Of course, that Newsnight report was not wrong in that Greece is finding austerity unbearable. That is why thoughts are turning to how Greece can default, within the euro. Not a disorderly repudiation of all debt, but an agreed writedown of some debt as part of an overall package of reforms. Think of it more as a voluntary arrangement than as bankruptcy.
But even if there is a route to easing the problem of Greece while also saving the eurozone as a whole, there is no guarantee that such a route will be followed. There are 17 member states in the euro, each one of which would have to give some form of agreement to whatever is proposed. In any of them, there might be a reason why the likely solution cannot be accepted.
Perhaps it turns out to be because of an ideological attachment to what some people think of as national sovereignty, maybe there is an ideological desire to punish reckless debtors, possibly there is a political crisis for an entirely unconnected reason that nevertheless holds up any decision-making. A political system that requires unanimous and timely agreement within 17 different countries is going to be vulnerable.

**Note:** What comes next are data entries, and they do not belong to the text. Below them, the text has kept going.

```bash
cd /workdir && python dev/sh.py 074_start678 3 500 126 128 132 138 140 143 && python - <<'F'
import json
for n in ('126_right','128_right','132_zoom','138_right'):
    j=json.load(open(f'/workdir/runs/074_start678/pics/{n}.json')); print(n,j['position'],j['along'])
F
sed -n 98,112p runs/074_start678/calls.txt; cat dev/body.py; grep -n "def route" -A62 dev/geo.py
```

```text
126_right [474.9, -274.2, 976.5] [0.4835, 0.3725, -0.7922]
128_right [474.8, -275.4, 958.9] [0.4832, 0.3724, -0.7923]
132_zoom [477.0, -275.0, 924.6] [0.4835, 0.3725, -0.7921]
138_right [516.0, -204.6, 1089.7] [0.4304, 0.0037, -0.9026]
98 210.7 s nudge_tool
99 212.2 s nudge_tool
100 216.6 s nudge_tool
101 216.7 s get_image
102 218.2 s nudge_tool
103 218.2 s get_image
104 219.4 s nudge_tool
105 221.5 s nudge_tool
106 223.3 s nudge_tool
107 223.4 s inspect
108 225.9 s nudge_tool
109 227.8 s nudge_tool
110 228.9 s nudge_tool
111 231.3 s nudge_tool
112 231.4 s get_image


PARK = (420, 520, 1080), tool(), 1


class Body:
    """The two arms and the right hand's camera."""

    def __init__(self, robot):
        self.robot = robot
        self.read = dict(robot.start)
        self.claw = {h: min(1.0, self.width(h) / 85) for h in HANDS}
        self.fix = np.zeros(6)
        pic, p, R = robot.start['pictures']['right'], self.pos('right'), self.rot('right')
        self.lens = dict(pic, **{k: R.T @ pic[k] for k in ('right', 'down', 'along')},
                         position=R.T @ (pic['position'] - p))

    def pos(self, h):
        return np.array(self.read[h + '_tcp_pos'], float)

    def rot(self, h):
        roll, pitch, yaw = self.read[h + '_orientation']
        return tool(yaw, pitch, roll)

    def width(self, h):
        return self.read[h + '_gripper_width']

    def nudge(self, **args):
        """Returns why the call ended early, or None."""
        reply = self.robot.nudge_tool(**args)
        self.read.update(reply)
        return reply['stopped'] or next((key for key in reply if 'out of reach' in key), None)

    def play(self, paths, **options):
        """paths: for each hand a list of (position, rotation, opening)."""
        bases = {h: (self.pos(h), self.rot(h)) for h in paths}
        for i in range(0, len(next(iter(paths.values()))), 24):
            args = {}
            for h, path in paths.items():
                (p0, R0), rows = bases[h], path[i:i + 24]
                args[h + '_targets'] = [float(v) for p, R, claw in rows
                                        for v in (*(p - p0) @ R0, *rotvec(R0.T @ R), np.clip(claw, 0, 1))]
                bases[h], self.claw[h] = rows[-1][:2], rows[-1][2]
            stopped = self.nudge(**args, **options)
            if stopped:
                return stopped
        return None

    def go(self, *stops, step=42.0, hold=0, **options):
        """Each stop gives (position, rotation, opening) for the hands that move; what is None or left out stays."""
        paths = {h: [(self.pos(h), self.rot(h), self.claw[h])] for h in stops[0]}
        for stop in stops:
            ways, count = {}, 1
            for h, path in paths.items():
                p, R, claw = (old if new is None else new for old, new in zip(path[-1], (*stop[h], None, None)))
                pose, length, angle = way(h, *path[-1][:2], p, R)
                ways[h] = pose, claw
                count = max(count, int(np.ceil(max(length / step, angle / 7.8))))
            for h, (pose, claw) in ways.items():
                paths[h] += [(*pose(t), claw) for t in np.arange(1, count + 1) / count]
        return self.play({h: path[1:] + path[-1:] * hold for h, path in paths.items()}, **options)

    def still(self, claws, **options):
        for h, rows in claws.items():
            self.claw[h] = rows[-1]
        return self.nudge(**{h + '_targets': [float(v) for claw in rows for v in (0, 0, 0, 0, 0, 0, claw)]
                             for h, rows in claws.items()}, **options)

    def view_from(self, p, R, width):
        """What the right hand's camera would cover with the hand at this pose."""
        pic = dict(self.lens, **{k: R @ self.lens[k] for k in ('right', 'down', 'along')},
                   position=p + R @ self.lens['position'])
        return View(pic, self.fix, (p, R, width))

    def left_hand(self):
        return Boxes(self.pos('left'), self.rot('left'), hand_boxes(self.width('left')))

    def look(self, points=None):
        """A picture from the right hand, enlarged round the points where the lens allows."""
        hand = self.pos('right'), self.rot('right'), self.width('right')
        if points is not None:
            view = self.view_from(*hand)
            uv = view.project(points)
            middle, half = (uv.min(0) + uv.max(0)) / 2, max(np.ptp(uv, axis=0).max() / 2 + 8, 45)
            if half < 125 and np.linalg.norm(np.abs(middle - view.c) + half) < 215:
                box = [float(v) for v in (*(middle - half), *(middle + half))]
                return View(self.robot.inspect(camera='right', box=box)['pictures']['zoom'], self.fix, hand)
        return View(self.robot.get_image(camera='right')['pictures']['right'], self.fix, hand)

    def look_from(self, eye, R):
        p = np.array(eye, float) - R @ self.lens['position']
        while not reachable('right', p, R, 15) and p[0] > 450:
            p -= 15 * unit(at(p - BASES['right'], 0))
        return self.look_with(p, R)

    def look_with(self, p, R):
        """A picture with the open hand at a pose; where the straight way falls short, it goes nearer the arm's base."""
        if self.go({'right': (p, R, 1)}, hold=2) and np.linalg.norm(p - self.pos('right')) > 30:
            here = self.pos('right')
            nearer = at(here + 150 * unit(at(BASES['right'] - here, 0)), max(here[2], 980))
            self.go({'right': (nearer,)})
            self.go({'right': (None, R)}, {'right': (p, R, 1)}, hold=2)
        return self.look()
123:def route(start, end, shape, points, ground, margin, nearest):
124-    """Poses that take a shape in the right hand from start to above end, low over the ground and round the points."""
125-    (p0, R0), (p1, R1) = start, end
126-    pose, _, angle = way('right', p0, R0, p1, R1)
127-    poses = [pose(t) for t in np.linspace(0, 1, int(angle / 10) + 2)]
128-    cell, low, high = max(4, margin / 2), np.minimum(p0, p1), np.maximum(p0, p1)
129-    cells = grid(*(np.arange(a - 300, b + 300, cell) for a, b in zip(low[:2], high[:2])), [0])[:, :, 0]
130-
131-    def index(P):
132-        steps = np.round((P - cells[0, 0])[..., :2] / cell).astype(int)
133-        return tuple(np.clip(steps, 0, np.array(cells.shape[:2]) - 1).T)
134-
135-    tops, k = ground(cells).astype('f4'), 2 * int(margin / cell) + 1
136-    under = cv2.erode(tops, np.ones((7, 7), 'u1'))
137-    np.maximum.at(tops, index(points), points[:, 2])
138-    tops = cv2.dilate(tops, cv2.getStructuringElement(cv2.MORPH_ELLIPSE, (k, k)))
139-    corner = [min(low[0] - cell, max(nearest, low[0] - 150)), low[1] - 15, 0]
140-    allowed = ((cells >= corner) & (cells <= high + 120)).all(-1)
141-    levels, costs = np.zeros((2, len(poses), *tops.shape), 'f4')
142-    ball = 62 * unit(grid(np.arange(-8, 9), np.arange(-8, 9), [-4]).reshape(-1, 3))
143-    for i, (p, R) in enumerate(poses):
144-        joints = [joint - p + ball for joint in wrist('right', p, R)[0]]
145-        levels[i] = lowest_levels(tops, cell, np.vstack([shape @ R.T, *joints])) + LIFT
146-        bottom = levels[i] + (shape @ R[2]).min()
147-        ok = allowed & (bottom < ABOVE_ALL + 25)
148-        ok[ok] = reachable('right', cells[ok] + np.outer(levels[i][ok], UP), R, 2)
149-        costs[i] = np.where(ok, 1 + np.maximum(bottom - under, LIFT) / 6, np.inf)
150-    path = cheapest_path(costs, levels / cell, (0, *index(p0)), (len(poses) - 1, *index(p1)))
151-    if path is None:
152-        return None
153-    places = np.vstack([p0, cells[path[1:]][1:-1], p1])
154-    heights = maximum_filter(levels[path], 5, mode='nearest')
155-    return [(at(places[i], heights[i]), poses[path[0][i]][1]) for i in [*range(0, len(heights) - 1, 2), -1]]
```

But if there is no guarantee that things will work, it is also true that that there is no guarantee that things will fail. The consequences of failure to save Greece, or to save the euro, are so severe that, surely, the national governments will make an effort to succeed. Even the British government, in the person of Eurosceptic Chancellor of the Exchequer George Osborne, is urging that whatever steps are necessary, are taken.
Peter Oborne’s certainty that Greece is doomed is misplaced. It might turn out that way, but it is far from certain. And if Greece can agree a partial default within the euro, along the lines and for the reasons set out above, it is not the Commission spokesperson that will be looking the idiot.